REPUBLIKA.CO.ID, TEHERAN -- Presiden Iran Hassan Rouhani berharap pandemi virus korona jenis baru atau Covid-19 di negaranya dapat mulai menurun antara dua hingga tiga minggu ke depan. Iran adalah salah satu negara yang paling terkena dampak parah. Iran mengalami jumlah kematian cukup tinggi setelah Italia dan Cina.
"Kita harus melakukan segalanya untuk mengembalikan kegiatan ekonomi sehingga bisa kembali normal," ujar Rouhani dalam pidato yang disiarkan televisi.
Pada Sabtu lalu, Kementerian Kesehatan Iran mengatakan, jumlah kematian telah meningkat lebih dari 100 menjadi 1.556. Sementara jumlah orang yang terinfeksi mencapai 20.610. Sebanyak 7.635 orang telah sembuh dari Covid-19.
Aljazirah melaporkan, Rouhani sedang berupaya untuk mengatasi krisis kesehatan dan menjaga stabilitas ekonomi serta sosiopolitik negaranya. Iran telah mengalami krisis akibat sanksi ekonomi setelah Amerika Serikat (AS) menarik diri dari perjanjian nuklir (JCPOA) pada 2018.
Ketidakmampuan negara untuk mendapatkan alat medis yang sangat dibutuhkan, telah menghambat upaya untuk memerangi Covid-19.
"Bangsa kita telah berhasil mencapai tujuannya, meskipun ada kesulitan Iran akan mengatasi virus corona dengan persatuan," kata Rouhani.
Sejak mengumumkan dua kematian pertama akibat Covid-19 di Qom pada 19 Februari lalu, Iran telah mengambil langkah cepat untuk mencegah penyebaran virus itu. Diantaranya, menutup sekolah dan perguruan tinggi hingga awal April. Selain itu, Iran juga menutup tempat-tempat ziarah termasuk kuil Fatima Masumeh di Qom.

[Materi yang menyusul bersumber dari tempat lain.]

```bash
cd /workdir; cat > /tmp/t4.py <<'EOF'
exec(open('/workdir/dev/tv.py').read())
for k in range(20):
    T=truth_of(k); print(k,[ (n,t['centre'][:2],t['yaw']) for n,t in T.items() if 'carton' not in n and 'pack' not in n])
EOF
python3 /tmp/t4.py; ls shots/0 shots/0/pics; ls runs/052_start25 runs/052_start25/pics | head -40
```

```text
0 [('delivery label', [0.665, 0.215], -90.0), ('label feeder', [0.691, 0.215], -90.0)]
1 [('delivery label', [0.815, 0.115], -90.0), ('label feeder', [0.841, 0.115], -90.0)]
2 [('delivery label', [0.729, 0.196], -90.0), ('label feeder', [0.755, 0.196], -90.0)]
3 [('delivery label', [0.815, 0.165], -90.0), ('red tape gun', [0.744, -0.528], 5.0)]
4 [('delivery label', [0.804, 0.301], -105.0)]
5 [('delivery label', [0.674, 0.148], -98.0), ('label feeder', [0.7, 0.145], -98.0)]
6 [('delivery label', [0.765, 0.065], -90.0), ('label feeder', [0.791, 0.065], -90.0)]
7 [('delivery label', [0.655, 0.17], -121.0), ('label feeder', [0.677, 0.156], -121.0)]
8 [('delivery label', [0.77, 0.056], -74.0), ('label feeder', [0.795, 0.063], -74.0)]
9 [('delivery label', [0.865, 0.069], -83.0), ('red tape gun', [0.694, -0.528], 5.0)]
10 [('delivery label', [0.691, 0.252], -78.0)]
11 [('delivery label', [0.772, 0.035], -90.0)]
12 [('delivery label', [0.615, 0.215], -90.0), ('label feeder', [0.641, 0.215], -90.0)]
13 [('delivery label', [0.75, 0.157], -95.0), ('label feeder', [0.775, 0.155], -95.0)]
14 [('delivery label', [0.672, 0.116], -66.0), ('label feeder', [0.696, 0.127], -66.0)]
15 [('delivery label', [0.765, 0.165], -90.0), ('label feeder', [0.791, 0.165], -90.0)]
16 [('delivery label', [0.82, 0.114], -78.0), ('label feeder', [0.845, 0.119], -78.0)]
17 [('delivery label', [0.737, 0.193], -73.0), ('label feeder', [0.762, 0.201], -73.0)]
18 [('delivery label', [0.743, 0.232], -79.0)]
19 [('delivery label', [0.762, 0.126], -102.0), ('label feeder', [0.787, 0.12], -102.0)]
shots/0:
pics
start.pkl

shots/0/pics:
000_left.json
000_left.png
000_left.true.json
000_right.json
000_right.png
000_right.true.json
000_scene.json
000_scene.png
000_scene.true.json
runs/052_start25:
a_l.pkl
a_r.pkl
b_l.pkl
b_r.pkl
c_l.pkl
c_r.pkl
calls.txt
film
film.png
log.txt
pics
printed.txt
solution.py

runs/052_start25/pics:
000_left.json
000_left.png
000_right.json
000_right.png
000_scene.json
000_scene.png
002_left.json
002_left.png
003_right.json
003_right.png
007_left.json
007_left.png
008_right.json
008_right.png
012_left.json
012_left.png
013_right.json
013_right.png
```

Pihak berwenang Iran telah meminta seluruh warga untuk menghindari semua perjalanan selama liburan Tahun Baru Persia. Biasanya pada musim liburan ini seluruh warga bepergian ke luar kota. Sayangnya, larangan itu telah diabaikan oleh banyak orang. Menurut Bulan Sabit Merah Iran, sekitar tiga juta orang telah meninggalkan 13 provinsi yang paling parah terdampak Covid-19 sejak 17 Maret.